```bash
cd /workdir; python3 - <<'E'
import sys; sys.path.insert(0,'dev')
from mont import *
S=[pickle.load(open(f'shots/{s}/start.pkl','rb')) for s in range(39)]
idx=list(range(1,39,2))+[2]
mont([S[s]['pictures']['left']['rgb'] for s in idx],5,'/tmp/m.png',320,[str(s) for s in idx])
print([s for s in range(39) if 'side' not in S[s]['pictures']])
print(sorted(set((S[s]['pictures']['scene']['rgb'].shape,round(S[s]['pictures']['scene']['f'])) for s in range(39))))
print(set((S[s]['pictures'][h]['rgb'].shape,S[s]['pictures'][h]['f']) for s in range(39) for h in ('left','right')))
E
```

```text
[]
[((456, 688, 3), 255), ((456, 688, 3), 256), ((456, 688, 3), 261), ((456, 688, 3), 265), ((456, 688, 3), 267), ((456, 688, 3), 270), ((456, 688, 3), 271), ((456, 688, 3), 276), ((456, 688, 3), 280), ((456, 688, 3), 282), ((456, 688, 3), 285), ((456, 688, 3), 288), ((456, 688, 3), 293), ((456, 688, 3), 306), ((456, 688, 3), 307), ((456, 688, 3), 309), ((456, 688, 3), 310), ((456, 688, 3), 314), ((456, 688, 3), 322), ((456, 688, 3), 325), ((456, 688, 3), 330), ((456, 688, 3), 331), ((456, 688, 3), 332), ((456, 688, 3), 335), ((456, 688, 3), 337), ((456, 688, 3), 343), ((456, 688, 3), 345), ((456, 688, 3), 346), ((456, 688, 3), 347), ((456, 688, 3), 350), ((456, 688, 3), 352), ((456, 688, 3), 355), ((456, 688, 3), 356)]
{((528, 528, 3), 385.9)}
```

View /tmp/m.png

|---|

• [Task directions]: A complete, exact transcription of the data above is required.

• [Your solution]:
```bash
cd /workdir; python3 - <<'E'
import sys; sys.path.insert(0,'dev')
from mont import *
S=[pickle.load(open(f'shots/{s}/start.pkl','rb')) for s in range(39)]
idx=list(range(1,39,2))+[2]
mont([S[s]['pictures']['left']['rgb'] for s in idx],5,'/tmp/m.png',320,[str(s) for s in idx])
print([s for s in range(39) if 'side' not in S[s]['pictures']])
print(sorted(set((S[s]['pictures']['scene']['rgb'].shape,round(S[s]['pictures']['scene']['f'])) for s in range(39))))
print(set((S[s]['pictures'][h]['rgb'].shape,S[s]['pictures'][h]['f']) for s in range(39) for h in ('left','right')))
E
```

```text
[]
[((456, 688, 3), 255), ((456, 688, 3), 256), ((456, 688, 3), 261), ((456, 688, 3), 265), ((456, 688, 3), 267), ((456, 688, 3), 270), ((456, 688, 3), 271), ((456, 688, 3), 276), ((456, 688, 3), 280), ((456, 688, 3), 282), ((456, 688, 3), 285), ((456, 688, 3), 288), ((456, 688, 3), 293), ((456, 688, 3), 306), ((456, 688, 3), 307), ((456, 688, 3), 309), ((456, 688, 3), 310), ((456, 688, 3), 314), ((456, 688, 3), 322), ((456, 688, 3), 325), ((456, 688, 3), 330), ((456, 688, 3), 331), ((456, 688, 3), 332), ((456, 688, 3), 335), ((456, 688, 3), 337), ((456, 688, 3), 343), ((456, 688, 3), 345), ((456, 688, 3), 346), ((456, 688, 3), 347), ((456, 688, 3), 350), ((456, 688, 3), 352), ((456, 688, 3), 355), ((456, 688, 3), 356)]
{((528, 528, 3), 385.9)}
```

View /tmp/m.png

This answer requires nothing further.